Over 80% of the increase, or $189,000, is attributed to growth related increases
in service charges on deposit accounts, which rose by 36.9% over the previous
year. Other increases were realized in mortgage origination fee income, up
$25,000, fees related to more ATM locations, up $26,000, and an increase in
gains from sales in the securities portfolio, up $21,000. The improvements were
partially offset by a loss of data processing servicing income.
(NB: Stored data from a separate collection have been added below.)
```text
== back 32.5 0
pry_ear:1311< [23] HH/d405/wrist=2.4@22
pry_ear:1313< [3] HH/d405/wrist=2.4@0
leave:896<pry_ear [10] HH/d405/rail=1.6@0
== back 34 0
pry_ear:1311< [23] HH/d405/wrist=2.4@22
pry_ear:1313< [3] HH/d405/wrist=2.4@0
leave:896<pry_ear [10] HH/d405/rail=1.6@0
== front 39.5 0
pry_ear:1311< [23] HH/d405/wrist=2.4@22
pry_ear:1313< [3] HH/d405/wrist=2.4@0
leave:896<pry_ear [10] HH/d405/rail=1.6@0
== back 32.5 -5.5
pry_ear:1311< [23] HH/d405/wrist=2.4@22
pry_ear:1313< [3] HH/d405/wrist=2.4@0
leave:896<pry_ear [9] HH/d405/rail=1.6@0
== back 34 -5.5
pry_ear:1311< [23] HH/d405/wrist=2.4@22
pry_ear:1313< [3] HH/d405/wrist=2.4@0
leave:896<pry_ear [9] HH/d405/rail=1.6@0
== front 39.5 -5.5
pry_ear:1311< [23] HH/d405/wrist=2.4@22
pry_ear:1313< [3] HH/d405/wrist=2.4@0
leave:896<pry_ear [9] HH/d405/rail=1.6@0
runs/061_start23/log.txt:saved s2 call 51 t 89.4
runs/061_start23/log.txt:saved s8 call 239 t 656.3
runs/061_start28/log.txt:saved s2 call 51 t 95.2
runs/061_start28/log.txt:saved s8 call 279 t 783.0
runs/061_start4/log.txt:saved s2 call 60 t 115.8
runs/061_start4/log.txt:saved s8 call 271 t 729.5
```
Noninterest income of $866,705 in 1995 represented a 17.2% decline from
$1,046,122 recorded in 1994. Three major items caused the decline. First,
activity in the Small Business Administration (SBA) lending program declined
significantly in 1995, resulting in a $148,000 net reduction in gains and
service fee income from SBA loans. Second, mortgage origination fee income from
real estate loans not retained by the Bank fell by $43,000. Mortgage origination
activity peaked at the Bank in 1993, and has fallen in 1994 and 1995 as a result
of the interest rate cycle. Third, no significant gains were recorded during
1995 from the sale of investment securities. Securities gains declined by
$20,000 from 1994 to 1995. The reductions were partially offset by continued
increases in service charge income on deposit accounts, which grew by $57,000
due to strong balance sheet growth.
Noninterest income in 1994 amounted to $1,046,122, up 24.5% over $840,190
recorded in 1993. Of the $206,000 increase, approximately $185,000 of increased
noninterest income was generated from the SBA lending program through gains in
the sale of SBA loans and subsequent servicing fee income. Volume related
increases in service charges on deposit accounts produced approximately $102,000
in additional income. These improvements were partially offset by an $83,000
decline in mortgage origination fees as rising interest rates slowed mortgage
financing activity.
NONINTEREST EXPENSES
Noninterest expenses were $4,111,698 for the year 1996, up 31.9% from $3,116,540
in 1995. Almost 66% of the increase is attributed to higher costs of salaries
and benefits. The Bank has increased staff significantly during 1996 to carry
out executive management succession plans, to staff an infrastructure for the
growing organization, and to staff the growing number of physical locations.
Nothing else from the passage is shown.